Tradisi penghormatan santri kepada kiai sering disalahpahami sebagai feodalisme, padahal di dalamnya ada pendidikan moral yang sangat halus. Santri belajar menundukkan ego, menahan diri, dan mendahulukan adab sebelum ilmu. Relasi kiai dan santri memang hierarkis, tetapi bukan dalam makna kekuasaan; ia lebih menyerupai relasi guru dan murid dalam tasawuf, di mana ilmu tak akan berkah tanpa ketulusan hati. Kiai yang sejati tidak memperalat khidmah santri untuk kepentingan peribadi, melainkan menjadikannya sarana mendidik jiwa. Di situlah pesantren menjaga keaslian makna. Mengabdi bukan berarti tunduk, tetapi belajar menegakkan harga diri dengan rendah hati.

Di tangan para kiai, nilai damai bukan melalui teori, tetapi lewat laku. Mereka mengajarkan kelembutan dengan contoh, bukan dengan perintah. Dalam setiap teguran, ada kasih yang menuntun; dalam setiap tugas, ada hikmah yang tersembunyi. Para kiai menanamkan keyakinan bahwa agama bukan alat menaklukkan, tetapi sarana menyembuhkan. Dari merekalah santri belajar bahwa kekuasaan sejati bukan pada banyaknya pengikut, tetapi pada kemampuan menebar kedamaian. Dan dari keteladanan itulah, wajah sejati pesantren dikenali.

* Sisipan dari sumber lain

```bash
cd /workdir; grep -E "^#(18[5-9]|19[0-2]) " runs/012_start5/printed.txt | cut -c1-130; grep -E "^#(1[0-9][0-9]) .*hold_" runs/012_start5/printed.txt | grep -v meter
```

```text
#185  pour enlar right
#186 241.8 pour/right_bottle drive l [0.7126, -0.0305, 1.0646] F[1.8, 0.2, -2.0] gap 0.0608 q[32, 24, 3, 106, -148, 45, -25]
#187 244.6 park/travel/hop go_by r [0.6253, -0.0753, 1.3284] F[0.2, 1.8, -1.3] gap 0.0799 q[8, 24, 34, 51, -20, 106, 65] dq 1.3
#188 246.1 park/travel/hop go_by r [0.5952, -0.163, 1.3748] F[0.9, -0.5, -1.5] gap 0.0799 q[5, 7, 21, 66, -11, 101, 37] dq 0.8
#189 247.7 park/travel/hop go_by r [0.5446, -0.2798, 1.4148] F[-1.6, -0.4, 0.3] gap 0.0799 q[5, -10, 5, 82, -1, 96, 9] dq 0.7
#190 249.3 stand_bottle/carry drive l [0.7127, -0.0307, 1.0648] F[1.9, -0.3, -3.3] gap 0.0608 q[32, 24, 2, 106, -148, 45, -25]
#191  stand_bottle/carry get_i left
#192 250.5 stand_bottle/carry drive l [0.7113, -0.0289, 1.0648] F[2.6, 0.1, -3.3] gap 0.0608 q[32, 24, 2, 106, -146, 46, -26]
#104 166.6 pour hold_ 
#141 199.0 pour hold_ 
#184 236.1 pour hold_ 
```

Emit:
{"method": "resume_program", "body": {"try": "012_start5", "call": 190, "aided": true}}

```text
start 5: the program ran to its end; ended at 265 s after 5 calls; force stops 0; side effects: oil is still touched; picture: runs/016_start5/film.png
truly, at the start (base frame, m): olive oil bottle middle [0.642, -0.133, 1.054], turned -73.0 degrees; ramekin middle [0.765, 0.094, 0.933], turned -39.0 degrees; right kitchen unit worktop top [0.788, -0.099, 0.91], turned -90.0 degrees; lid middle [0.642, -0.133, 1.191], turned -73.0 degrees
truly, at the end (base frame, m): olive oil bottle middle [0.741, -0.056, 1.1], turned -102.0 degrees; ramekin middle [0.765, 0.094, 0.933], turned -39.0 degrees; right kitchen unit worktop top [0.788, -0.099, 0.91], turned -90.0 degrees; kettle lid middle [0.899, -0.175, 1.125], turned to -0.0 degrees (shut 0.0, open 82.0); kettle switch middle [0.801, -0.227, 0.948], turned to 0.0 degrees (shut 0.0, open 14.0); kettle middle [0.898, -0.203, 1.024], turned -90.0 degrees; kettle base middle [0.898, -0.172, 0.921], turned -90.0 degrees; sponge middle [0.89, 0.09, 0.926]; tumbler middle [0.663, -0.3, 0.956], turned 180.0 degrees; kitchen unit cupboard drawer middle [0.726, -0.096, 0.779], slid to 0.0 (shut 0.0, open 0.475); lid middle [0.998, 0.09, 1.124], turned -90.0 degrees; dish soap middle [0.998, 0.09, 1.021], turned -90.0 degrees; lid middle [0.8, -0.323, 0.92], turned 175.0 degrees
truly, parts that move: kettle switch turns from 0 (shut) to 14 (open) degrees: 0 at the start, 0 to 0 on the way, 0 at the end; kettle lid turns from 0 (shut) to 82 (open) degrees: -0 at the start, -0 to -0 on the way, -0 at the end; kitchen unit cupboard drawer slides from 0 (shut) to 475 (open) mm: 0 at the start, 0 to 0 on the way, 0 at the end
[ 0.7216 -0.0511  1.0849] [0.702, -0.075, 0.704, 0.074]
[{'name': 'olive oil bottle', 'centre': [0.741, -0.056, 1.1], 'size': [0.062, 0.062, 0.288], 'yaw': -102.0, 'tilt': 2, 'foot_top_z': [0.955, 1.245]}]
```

Dari keteladanan para kiai pula, mengalir sumber ajaran damai yang abadi—yakni dari lembaran kitab kuning yang terus hidup di tangan para santri.

Kitab Kuning dan Masa Depan Pesantren

Kitab kuning bagi pesantren bukan sekadar teks klasik, tetapi napas spiritual yang menuntun cara berpikir dan bersikap. Di dalamnya, tertulis jejak panjang tradisi keilmuan Islam yang menumbuhkan keseimbangan antara akal, akhlak, dan cinta. Setiap halaman yang para santri baca, mengajarkan kesabaran berpikir, kesantunan berdialog, serta keikhlasan mencari kebenaran tanpa merasa paling benar. Dari sini lahir karakter moderat: memahami bahwa perbedaan pendapat adalah rahmat, bukan ancaman.

Pesantren menjaga kitab kuning bukan karena romantisme masa lalu, melainkan karena di situlah nilai kemanusiaan Islam terjaga. Fikih mengajarkan keadilan sosial, tasawuf menanamkan kelembutan hati, dan ilmu kalam menuntun pada berpikir rasional sekaligus beriman. Maka ketika modernisasi pendidikan menuntut perubahan, pesantren tidak menolak zaman, tetapi berusaha memeluknya dengan hati yang berakar. UU Nomor 18 Tahun 2019 memberi ruang bagi pesantren memperluas fungsi pendidikan, dakwah, dan pemberdayaan masyarakat—sebuah peluang besar untuk menunjukkan bahwa tradisi lama bisa berjalan beriringan dengan visi kemajuan.

Namun, kitab kuning tak akan berarti tanpa jiwa yang menerangi. Para kiai mengingatkan, ilmu tanpa adab hanyalah debu yang berterbangan. Seperti pesan Ibn Atha’illah as-Sakandari: “Man asyraqat bidāyatuhu asyraqat nihāyatuhu.” Barang siapa awalnya bercahaya, akhirnya pun akan bercahaya. Masa depan pesantren ada di tangan santri yang menjaga cahaya itu. Menulisnya ulang dalam konteks zaman, namun tetap berpegang pada akarnya—bahwa ilmu sejati adalah yang menumbuhkan kedamaian, bukan kekuasaan. Dan selama cahaya kitab kuning terus menyala, pesantren akan tetap menjadi rumah bagi cinta dan kemanusiaan.

Pada akhirnya, pesantren bukan hanya tempat belajar agama, melainkan ruang menempa kemanusiaan. Di sana, cinta dan ilmu bertemu, membentuk wajah Islam yang teduh dan ramah. Selama ruh adab dan kasih sayang terus terjaga, pesantren akan tetap menjadi lentera yang menuntun bangsa di tengah gemerlapnya zaman.